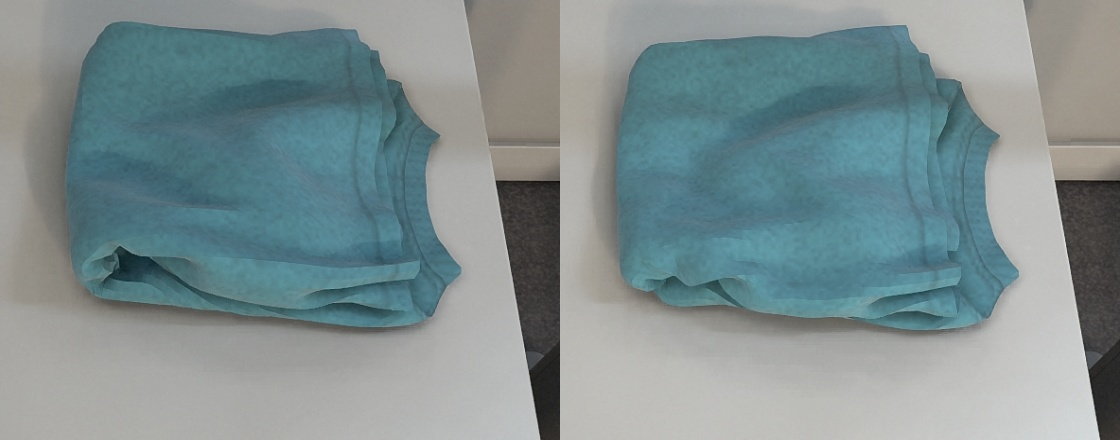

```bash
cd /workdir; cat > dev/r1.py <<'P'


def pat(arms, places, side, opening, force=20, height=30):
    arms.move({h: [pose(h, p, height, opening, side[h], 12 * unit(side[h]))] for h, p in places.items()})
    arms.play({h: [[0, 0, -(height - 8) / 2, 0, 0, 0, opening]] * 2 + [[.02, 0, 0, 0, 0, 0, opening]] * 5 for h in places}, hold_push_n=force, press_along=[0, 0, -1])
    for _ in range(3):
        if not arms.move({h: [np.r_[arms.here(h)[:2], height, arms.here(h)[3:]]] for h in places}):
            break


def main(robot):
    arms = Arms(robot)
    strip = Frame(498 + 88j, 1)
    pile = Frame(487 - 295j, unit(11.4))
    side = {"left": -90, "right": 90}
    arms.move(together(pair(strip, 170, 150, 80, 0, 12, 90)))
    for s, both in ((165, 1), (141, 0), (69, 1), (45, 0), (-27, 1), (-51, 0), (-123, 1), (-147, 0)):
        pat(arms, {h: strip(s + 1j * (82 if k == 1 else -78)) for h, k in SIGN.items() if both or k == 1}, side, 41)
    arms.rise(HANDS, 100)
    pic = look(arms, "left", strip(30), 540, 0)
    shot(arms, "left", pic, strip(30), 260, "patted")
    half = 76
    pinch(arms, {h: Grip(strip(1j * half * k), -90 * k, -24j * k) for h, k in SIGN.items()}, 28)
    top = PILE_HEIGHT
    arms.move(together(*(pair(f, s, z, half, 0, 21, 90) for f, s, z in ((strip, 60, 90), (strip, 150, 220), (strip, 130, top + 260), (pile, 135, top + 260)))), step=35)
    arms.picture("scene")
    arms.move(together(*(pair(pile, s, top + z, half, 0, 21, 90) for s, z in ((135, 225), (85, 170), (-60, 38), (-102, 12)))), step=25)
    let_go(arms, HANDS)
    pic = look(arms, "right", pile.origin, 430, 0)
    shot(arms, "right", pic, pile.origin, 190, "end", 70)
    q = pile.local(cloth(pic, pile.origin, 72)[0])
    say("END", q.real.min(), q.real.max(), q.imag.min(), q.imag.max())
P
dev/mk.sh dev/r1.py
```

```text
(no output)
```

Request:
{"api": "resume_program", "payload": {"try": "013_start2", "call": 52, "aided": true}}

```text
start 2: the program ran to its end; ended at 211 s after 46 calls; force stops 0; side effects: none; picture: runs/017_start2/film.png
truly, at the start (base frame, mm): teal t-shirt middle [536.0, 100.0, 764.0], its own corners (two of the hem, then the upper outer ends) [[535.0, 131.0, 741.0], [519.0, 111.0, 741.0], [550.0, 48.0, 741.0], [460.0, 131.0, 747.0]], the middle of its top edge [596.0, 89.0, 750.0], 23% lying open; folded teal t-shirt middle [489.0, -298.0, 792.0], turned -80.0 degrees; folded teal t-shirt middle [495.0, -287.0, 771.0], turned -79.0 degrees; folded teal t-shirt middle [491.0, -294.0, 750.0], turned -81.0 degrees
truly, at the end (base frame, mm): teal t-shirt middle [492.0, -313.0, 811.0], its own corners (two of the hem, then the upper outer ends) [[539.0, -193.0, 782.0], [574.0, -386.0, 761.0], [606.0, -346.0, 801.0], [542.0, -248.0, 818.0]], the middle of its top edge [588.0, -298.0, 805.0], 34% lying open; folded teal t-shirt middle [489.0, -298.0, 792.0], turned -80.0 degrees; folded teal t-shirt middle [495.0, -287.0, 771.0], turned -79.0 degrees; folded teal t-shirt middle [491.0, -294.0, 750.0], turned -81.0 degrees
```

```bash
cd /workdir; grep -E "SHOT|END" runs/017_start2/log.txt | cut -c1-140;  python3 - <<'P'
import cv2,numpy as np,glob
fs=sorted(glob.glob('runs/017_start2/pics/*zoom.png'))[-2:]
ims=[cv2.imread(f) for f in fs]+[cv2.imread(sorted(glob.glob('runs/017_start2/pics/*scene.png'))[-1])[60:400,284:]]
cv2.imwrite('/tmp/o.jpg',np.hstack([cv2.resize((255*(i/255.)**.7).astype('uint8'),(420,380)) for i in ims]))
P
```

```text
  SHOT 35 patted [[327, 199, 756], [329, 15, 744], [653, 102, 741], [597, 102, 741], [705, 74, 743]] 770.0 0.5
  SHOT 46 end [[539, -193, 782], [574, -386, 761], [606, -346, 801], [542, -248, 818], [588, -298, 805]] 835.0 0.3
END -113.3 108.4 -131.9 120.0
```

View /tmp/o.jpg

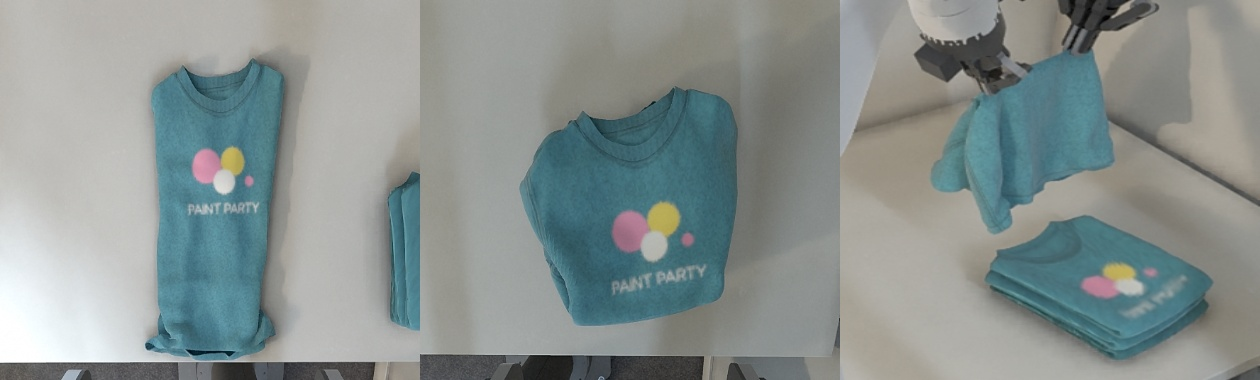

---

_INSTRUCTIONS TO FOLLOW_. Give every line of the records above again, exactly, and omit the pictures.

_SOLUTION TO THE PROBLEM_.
```bash
cd /workdir; cat > dev/r1.py <<'P'


def pat(arms, places, side, opening, force=20, height=30):
    arms.move({h: [pose(h, p, height, opening, side[h], 12 * unit(side[h]))] for h, p in places.items()})
    arms.play({h: [[0, 0, -(height - 8) / 2, 0, 0, 0, opening]] * 2 + [[.02, 0, 0, 0, 0, 0, opening]] * 5 for h in places}, hold_push_n=force, press_along=[0, 0, -1])
    for _ in range(3):
        if not arms.move({h: [np.r_[arms.here(h)[:2], height, arms.here(h)[3:]]] for h in places}):
            break


def main(robot):
    arms = Arms(robot)
    strip = Frame(498 + 88j, 1)
    pile = Frame(487 - 295j, unit(11.4))
    side = {"left": -90, "right": 90}
    arms.move(together(pair(strip, 170, 150, 80, 0, 12, 90)))
    for s, both in ((165, 1), (141, 0), (69, 1), (45, 0), (-27, 1), (-51, 0), (-123, 1), (-147, 0)):
        pat(arms, {h: strip(s + 1j * (82 if k == 1 else -78)) for h, k in SIGN.items() if both or k == 1}, side, 41)
    arms.rise(HANDS, 100)
    pic = look(arms, "left", strip(30), 540, 0)
    shot(arms, "left", pic, strip(30), 260, "patted")
    half = 76
    pinch(arms, {h: Grip(strip(1j * half * k), -90 * k, -24j * k) for h, k in SIGN.items()}, 28)
    top = PILE_HEIGHT
    arms.move(together(*(pair(f, s, z, half, 0, 21, 90) for f, s, z in ((strip, 60, 90), (strip, 150, 220), (strip, 130, top + 260), (pile, 135, top + 260)))), step=35)
    arms.picture("scene")
    arms.move(together(*(pair(pile, s, top + z, half, 0, 21, 90) for s, z in ((135, 225), (85, 170), (-60, 38), (-102, 12)))), step=25)
    let_go(arms, HANDS)
    pic = look(arms, "right", pile.origin, 430, 0)
    shot(arms, "right", pic, pile.origin, 190, "end", 70)
    q = pile.local(cloth(pic, pile.origin, 72)[0])
    say("END", q.real.min(), q.real.max(), q.imag.min(), q.imag.max())
P
dev/mk.sh dev/r1.py
```

```text
(no output)
```

Request:
{"api": "resume_program", "payload": {"try": "013_start2", "call": 52, "aided": true}}

```text
start 2: the program ran to its end; ended at 211 s after 46 calls; force stops 0; side effects: none; picture: runs/017_start2/film.png
truly, at the start (base frame, mm): teal t-shirt middle [536.0, 100.0, 764.0], its own corners (two of the hem, then the upper outer ends) [[535.0, 131.0, 741.0], [519.0, 111.0, 741.0], [550.0, 48.0, 741.0], [460.0, 131.0, 747.0]], the middle of its top edge [596.0, 89.0, 750.0], 23% lying open; folded teal t-shirt middle [489.0, -298.0, 792.0], turned -80.0 degrees; folded teal t-shirt middle [495.0, -287.0, 771.0], turned -79.0 degrees; folded teal t-shirt middle [491.0, -294.0, 750.0], turned -81.0 degrees
truly, at the end (base frame, mm): teal t-shirt middle [492.0, -313.0, 811.0], its own corners (two of the hem, then the upper outer ends) [[539.0, -193.0, 782.0], [574.0, -386.0, 761.0], [606.0, -346.0, 801.0], [542.0, -248.0, 818.0]], the middle of its top edge [588.0, -298.0, 805.0], 34% lying open; folded teal t-shirt middle [489.0, -298.0, 792.0], turned -80.0 degrees; folded teal t-shirt middle [495.0, -287.0, 771.0], turned -79.0 degrees; folded teal t-shirt middle [491.0, -294.0, 750.0], turned -81.0 degrees
```

```bash
cd /workdir; grep -E "SHOT|END" runs/017_start2/log.txt | cut -c1-140;  python3 - <<'P'
import cv2,numpy as np,glob
fs=sorted(glob.glob('runs/017_start2/pics/*zoom.png'))[-2:]
ims=[cv2.imread(f) for f in fs]+[cv2.imread(sorted(glob.glob('runs/017_start2/pics/*scene.png'))[-1])[60:400,284:]]
cv2.imwrite('/tmp/o.jpg',np.hstack([cv2.resize((255*(i/255.)**.7).astype('uint8'),(420,380)) for i in ims]))
P
```

```text
  SHOT 35 patted [[327, 199, 756], [329, 15, 744], [653, 102, 741], [597, 102, 741], [705, 74, 743]] 770.0 0.5
  SHOT 46 end [[539, -193, 782], [574, -386, 761], [606, -346, 801], [542, -248, 818], [588, -298, 805]] 835.0 0.3
END -113.3 108.4 -131.9 120.0
```

View /tmp/o.jpg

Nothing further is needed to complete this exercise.